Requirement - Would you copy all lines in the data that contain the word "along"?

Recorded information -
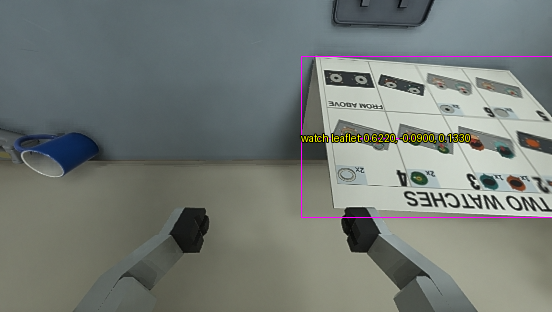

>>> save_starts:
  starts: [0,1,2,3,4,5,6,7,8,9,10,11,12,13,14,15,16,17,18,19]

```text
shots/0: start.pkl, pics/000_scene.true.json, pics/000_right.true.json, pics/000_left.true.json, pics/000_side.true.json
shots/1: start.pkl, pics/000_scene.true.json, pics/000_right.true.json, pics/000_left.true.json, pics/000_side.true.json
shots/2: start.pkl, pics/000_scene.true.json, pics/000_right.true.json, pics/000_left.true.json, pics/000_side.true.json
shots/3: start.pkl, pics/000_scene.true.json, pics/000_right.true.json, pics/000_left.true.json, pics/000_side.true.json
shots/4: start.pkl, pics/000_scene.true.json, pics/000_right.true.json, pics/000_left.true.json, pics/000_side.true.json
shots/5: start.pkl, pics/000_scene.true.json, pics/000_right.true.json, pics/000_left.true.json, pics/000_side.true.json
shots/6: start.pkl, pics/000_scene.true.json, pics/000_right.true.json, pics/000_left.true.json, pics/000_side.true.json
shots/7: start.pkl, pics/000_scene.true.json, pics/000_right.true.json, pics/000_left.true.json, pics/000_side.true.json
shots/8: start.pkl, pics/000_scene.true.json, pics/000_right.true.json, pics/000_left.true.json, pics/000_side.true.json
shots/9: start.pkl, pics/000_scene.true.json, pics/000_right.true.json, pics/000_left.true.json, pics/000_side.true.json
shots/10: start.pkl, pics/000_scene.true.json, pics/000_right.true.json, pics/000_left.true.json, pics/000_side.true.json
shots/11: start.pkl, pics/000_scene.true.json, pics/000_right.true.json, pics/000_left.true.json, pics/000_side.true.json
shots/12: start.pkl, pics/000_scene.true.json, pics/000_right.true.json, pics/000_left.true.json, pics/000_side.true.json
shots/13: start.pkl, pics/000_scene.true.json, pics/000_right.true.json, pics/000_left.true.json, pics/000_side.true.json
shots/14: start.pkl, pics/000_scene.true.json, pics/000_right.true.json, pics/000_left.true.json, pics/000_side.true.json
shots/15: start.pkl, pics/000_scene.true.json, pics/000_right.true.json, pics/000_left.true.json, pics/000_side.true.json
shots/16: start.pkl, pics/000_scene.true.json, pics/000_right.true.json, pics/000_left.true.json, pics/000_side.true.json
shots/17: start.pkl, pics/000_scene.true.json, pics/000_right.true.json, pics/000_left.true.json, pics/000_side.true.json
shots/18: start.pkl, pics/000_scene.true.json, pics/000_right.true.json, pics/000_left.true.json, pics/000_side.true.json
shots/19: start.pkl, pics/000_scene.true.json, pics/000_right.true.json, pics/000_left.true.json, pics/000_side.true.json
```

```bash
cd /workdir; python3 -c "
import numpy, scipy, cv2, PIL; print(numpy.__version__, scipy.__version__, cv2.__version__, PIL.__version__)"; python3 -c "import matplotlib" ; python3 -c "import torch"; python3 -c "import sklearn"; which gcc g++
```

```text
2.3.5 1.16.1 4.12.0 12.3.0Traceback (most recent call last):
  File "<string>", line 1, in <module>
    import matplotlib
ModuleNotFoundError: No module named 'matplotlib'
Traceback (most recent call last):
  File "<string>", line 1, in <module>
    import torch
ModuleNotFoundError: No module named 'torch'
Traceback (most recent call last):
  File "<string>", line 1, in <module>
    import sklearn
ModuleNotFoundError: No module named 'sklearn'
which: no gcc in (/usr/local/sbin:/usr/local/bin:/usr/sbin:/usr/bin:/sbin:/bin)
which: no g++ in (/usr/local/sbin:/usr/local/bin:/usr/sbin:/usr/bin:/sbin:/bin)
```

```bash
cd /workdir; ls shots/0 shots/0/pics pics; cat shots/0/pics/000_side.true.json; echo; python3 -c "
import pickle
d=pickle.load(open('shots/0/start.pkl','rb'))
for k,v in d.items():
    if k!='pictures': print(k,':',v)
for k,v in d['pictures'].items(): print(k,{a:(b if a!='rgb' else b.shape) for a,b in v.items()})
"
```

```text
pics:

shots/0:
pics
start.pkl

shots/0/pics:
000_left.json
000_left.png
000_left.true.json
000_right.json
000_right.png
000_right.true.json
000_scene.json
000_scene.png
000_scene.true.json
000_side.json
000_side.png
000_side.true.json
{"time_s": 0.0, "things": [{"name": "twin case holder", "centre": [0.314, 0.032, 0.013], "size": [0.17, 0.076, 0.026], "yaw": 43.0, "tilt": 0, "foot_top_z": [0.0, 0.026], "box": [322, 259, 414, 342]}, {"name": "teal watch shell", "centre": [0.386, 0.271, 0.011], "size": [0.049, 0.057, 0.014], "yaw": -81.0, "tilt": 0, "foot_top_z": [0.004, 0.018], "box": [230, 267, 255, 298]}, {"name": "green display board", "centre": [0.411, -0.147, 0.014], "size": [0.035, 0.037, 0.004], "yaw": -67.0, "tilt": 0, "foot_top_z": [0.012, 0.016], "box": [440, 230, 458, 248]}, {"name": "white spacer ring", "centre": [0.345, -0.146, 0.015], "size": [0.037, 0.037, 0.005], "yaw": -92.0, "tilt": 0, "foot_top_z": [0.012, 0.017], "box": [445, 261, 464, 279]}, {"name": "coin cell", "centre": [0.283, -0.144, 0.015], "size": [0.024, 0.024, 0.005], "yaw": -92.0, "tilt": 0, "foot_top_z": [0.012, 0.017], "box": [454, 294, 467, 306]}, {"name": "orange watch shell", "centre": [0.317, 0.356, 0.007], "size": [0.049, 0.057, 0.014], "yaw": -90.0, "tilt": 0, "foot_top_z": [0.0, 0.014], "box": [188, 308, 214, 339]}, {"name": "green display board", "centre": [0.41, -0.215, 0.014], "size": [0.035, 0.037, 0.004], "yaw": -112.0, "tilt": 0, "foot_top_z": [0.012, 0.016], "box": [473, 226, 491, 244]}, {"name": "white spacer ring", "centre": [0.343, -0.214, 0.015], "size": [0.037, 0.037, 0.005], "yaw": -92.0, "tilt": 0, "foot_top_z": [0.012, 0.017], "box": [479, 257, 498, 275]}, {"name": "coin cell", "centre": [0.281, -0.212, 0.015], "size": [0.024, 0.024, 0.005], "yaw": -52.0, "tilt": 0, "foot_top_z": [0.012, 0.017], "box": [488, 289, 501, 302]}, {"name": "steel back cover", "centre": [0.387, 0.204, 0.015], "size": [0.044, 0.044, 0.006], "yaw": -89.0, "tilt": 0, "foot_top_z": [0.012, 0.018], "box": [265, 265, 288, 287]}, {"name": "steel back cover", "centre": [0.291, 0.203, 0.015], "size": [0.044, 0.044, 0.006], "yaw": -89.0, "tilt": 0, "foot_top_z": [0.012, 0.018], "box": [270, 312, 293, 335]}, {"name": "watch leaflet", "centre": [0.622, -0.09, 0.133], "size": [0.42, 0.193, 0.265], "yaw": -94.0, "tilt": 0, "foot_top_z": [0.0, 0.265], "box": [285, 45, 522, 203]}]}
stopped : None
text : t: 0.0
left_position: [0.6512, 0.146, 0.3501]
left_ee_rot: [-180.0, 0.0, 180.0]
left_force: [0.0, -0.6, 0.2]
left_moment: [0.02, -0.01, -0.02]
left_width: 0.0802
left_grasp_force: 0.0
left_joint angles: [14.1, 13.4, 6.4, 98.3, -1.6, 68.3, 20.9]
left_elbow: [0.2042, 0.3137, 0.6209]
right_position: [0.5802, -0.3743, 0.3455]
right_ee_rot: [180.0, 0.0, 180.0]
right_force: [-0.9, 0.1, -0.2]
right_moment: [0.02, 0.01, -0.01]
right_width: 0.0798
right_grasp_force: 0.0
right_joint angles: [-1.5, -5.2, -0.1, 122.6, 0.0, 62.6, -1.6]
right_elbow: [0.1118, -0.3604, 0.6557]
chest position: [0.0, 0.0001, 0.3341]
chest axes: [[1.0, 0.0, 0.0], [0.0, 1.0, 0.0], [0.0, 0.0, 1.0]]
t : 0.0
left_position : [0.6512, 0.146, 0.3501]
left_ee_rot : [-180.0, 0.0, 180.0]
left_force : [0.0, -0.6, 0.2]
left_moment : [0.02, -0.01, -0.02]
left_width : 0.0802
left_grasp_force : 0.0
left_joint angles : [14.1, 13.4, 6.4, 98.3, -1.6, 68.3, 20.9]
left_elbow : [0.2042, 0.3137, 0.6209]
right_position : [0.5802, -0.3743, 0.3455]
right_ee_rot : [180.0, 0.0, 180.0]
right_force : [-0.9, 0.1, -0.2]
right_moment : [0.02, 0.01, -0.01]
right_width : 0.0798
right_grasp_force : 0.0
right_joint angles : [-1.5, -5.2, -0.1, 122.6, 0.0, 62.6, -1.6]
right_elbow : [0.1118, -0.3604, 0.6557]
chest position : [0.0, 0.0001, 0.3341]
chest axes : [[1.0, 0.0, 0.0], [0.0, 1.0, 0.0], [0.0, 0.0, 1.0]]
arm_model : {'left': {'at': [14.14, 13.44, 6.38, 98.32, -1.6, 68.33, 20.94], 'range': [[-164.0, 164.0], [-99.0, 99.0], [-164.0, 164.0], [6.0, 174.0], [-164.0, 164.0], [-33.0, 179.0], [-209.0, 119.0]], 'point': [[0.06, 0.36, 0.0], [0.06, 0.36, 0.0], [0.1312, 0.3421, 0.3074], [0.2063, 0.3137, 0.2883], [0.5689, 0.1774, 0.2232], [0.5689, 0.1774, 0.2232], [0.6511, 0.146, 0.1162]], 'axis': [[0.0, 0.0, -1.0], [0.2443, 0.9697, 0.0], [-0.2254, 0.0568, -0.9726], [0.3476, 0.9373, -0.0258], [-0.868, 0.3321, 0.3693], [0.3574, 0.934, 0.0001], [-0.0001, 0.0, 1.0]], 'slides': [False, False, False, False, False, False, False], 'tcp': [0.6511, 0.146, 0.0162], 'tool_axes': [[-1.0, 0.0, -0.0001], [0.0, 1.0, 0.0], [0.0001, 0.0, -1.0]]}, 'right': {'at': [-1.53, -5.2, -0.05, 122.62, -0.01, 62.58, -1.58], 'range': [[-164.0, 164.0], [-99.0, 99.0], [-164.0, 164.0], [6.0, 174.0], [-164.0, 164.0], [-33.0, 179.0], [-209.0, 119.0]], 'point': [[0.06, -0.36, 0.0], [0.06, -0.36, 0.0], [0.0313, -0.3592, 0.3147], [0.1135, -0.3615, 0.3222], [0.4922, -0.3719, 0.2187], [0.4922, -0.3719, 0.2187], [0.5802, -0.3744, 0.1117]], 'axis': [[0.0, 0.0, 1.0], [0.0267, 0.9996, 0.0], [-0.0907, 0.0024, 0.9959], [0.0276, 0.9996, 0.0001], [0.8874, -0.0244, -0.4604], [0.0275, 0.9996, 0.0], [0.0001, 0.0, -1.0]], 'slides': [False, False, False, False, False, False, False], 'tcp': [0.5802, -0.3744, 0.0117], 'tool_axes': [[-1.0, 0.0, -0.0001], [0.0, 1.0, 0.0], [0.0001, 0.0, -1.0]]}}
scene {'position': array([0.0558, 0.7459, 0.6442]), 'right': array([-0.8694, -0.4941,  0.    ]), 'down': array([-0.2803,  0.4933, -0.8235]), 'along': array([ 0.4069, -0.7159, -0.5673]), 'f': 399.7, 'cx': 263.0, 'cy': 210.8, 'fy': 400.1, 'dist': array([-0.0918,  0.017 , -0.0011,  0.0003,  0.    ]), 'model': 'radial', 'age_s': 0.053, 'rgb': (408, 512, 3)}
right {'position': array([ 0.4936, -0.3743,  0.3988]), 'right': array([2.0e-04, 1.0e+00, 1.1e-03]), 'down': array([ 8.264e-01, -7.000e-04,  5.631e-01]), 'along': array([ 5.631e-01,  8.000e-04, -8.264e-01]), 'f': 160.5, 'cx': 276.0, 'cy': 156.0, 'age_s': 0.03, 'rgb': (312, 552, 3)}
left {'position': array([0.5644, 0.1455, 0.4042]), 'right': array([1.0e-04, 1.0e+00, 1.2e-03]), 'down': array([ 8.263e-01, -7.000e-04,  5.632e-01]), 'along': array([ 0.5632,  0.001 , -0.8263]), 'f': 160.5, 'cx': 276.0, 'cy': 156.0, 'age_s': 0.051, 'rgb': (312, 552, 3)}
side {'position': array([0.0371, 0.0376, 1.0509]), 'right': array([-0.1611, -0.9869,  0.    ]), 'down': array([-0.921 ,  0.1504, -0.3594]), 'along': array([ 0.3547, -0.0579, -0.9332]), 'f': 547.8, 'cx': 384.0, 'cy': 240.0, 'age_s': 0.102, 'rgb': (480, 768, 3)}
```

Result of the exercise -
scene {'position': array([0.0558, 0.7459, 0.6442]), 'right': array([-0.8694, -0.4941,  0.    ]), 'down': array([-0.2803,  0.4933, -0.8235]), 'along': array([ 0.4069, -0.7159, -0.5673]), 'f': 399.7, 'cx': 263.0, 'cy': 210.8, 'fy': 400.1, 'dist': array([-0.0918,  0.017 , -0.0011,  0.0003,  0.    ]), 'model': 'radial', 'age_s': 0.053, 'rgb': (408, 512, 3)}
right {'position': array([ 0.4936, -0.3743,  0.3988]), 'right': array([2.0e-04, 1.0e+00, 1.1e-03]), 'down': array([ 8.264e-01, -7.000e-04,  5.631e-01]), 'along': array([ 5.631e-01,  8.000e-04, -8.264e-01]), 'f': 160.5, 'cx': 276.0, 'cy': 156.0, 'age_s': 0.03, 'rgb': (312, 552, 3)}
left {'position': array([0.5644, 0.1455, 0.4042]), 'right': array([1.0e-04, 1.0e+00, 1.2e-03]), 'down': array([ 8.263e-01, -7.000e-04,  5.632e-01]), 'along': array([ 0.5632,  0.001 , -0.8263]), 'f': 160.5, 'cx': 276.0, 'cy': 156.0, 'age_s': 0.051, 'rgb': (312, 552, 3)}
side {'position': array([0.0371, 0.0376, 1.0509]), 'right': array([-0.1611, -0.9869,  0.    ]), 'down': array([-0.921 ,  0.1504, -0.3594]), 'along': array([ 0.3547, -0.0579, -0.9332]), 'f': 547.8, 'cx': 384.0, 'cy': 240.0, 'age_s': 0.102, 'rgb': (480, 768, 3)}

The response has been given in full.